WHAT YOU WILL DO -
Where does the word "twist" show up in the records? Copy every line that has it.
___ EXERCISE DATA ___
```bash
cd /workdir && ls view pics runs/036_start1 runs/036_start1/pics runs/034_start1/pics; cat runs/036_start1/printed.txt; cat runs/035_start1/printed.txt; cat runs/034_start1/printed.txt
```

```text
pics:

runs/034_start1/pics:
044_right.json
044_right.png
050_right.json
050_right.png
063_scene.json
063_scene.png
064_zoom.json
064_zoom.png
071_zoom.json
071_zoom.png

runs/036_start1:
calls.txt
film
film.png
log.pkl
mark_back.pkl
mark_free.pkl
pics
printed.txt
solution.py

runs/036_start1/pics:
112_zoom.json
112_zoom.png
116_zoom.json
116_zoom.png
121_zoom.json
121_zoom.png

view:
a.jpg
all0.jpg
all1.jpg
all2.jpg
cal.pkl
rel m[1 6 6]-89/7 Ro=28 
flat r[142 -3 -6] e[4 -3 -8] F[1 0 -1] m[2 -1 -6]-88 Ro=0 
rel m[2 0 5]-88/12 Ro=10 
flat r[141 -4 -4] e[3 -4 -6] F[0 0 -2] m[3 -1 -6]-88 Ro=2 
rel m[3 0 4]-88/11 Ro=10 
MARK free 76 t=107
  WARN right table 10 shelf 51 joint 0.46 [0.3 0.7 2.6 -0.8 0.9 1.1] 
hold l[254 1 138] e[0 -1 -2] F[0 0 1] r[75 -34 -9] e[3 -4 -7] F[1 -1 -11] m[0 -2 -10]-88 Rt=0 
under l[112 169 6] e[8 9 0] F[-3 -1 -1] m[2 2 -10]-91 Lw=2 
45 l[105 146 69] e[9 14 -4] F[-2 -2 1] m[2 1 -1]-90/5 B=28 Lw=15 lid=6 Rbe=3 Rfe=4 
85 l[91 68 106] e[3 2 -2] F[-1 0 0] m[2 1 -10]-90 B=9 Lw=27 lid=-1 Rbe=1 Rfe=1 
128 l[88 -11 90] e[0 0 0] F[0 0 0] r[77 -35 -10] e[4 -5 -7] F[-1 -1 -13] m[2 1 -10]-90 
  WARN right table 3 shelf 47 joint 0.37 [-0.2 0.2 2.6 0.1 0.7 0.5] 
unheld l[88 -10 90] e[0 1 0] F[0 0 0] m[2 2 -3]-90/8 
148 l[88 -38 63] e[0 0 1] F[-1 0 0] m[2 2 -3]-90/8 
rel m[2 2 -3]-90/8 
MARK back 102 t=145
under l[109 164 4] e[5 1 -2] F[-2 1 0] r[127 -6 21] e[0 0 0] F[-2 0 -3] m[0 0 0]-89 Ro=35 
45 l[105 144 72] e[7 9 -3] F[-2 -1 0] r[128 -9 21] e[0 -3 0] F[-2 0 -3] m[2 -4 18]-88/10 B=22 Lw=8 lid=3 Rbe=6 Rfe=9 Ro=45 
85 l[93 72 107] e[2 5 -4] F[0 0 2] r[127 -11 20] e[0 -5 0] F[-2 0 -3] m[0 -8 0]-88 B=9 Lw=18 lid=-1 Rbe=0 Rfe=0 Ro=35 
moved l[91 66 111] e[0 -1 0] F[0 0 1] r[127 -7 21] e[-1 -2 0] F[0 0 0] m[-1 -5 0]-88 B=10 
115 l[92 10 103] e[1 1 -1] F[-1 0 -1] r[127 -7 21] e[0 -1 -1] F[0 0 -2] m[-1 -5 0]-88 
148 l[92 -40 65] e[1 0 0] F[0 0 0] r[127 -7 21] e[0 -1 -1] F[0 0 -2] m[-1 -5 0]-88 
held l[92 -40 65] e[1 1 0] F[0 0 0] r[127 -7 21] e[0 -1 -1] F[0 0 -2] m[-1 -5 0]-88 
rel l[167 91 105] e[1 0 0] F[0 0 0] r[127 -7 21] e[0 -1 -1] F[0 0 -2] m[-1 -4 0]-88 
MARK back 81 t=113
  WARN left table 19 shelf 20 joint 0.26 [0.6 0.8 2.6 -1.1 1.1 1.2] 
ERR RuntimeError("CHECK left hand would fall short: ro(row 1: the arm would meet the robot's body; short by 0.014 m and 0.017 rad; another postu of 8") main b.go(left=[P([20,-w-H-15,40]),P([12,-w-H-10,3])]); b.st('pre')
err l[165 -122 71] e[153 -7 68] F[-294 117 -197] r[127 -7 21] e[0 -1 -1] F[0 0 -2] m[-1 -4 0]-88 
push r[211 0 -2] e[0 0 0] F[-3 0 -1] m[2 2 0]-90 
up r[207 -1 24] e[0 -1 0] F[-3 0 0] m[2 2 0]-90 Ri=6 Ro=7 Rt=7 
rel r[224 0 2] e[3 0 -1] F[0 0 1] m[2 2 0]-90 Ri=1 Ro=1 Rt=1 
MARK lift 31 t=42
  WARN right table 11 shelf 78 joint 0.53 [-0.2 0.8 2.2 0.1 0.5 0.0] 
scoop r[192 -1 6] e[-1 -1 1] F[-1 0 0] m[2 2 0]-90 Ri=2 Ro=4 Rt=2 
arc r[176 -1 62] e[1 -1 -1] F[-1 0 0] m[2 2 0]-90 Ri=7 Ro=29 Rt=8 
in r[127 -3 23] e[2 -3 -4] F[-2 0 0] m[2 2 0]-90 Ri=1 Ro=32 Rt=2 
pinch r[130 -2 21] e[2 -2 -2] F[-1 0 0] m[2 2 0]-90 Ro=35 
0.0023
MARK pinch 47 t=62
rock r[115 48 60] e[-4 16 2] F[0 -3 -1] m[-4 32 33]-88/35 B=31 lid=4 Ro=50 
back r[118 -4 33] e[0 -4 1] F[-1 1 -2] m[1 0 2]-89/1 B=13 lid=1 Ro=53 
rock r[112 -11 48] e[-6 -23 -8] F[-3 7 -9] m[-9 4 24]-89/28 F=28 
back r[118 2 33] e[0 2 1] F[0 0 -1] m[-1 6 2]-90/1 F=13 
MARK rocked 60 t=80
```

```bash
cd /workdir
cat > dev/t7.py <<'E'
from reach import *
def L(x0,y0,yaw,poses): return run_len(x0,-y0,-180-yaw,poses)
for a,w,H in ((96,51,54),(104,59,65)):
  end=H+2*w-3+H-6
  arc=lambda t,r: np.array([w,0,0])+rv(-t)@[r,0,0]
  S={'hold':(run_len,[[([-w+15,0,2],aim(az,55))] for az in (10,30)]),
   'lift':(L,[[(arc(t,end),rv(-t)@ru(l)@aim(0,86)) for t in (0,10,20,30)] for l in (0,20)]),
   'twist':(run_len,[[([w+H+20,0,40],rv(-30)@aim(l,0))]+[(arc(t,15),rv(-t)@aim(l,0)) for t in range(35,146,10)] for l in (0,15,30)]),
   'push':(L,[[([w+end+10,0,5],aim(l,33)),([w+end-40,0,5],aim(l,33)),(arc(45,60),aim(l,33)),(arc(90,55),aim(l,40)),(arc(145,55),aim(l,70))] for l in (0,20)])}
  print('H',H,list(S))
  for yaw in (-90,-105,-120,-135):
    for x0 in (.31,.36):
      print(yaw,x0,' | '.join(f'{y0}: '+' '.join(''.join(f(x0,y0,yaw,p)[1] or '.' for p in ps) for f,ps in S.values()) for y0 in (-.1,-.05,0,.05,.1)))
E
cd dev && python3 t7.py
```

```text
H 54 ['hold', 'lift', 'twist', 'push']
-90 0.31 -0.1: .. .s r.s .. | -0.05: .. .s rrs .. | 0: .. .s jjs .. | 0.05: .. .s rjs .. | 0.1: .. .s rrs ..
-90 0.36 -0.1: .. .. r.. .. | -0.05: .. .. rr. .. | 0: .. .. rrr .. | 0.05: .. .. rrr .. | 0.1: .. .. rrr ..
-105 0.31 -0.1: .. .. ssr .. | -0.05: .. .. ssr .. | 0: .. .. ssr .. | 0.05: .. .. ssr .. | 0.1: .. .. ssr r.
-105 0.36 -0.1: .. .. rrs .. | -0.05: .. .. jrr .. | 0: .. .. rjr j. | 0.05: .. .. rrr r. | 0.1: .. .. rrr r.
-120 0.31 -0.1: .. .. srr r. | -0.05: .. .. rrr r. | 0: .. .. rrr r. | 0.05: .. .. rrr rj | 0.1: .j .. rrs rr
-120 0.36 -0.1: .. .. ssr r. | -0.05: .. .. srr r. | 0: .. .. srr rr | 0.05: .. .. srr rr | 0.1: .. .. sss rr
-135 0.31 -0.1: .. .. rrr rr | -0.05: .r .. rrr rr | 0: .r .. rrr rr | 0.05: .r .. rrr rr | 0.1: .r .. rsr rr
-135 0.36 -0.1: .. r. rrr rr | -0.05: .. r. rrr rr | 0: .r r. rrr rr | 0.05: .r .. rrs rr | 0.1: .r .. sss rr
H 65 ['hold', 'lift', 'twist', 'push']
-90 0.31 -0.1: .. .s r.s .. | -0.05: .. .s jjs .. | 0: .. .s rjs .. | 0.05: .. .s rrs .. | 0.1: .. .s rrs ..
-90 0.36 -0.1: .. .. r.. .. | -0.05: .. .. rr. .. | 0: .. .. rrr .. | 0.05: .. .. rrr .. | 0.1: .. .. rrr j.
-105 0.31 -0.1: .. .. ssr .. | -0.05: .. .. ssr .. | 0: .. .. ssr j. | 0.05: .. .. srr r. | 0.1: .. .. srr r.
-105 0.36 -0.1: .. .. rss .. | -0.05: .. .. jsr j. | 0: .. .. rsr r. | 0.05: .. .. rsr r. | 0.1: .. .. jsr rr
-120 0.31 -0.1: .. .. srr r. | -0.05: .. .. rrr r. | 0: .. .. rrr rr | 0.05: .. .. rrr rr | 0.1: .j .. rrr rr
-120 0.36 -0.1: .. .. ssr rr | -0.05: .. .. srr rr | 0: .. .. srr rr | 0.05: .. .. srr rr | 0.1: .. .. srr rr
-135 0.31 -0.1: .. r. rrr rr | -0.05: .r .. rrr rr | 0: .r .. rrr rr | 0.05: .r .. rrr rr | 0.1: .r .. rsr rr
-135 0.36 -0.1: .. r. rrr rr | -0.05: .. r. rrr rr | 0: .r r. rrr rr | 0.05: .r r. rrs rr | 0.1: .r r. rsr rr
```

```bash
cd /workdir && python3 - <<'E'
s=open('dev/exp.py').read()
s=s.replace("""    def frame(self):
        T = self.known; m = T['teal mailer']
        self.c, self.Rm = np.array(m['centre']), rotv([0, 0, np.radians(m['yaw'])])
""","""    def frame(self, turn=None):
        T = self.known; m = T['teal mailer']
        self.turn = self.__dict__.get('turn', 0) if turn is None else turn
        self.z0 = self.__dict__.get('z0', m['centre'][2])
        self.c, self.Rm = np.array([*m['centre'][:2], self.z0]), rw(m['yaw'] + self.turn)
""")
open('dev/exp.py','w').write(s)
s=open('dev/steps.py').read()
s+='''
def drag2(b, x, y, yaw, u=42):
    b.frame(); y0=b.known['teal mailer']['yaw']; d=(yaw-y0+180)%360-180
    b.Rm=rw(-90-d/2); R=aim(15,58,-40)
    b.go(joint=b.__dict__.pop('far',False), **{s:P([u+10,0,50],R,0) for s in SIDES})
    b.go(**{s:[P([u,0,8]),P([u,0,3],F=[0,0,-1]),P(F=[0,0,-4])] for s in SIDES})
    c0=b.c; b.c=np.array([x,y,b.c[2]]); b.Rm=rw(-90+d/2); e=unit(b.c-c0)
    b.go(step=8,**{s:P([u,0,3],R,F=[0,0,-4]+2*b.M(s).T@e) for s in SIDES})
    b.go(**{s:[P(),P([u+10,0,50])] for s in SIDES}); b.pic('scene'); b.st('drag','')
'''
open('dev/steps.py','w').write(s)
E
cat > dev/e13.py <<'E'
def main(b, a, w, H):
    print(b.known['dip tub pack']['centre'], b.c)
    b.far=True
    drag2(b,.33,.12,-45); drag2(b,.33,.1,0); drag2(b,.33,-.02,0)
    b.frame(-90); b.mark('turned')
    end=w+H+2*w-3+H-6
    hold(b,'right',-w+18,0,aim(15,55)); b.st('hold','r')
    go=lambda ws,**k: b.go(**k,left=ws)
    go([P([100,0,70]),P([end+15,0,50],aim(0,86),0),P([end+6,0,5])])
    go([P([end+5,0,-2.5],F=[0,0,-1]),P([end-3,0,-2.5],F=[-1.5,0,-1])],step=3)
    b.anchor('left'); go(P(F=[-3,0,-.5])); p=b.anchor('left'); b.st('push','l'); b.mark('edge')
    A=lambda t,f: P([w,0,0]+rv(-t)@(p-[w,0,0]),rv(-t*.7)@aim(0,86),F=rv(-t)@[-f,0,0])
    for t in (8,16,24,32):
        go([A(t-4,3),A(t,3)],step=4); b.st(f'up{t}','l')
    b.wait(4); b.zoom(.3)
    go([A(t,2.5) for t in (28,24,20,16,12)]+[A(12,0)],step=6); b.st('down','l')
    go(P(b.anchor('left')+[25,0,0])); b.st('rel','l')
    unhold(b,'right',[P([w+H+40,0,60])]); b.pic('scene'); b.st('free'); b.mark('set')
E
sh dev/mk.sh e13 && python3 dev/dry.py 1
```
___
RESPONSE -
   'twist':(run_len,[[([w+H+20,0,40],rv(-30)@aim(l,0))]+[(arc(t,15),rv(-t)@aim(l,0)) for t in range(35,146,10)] for l in (0,15,30)]),
H 54 ['hold', 'lift', 'twist', 'push']
H 65 ['hold', 'lift', 'twist', 'push']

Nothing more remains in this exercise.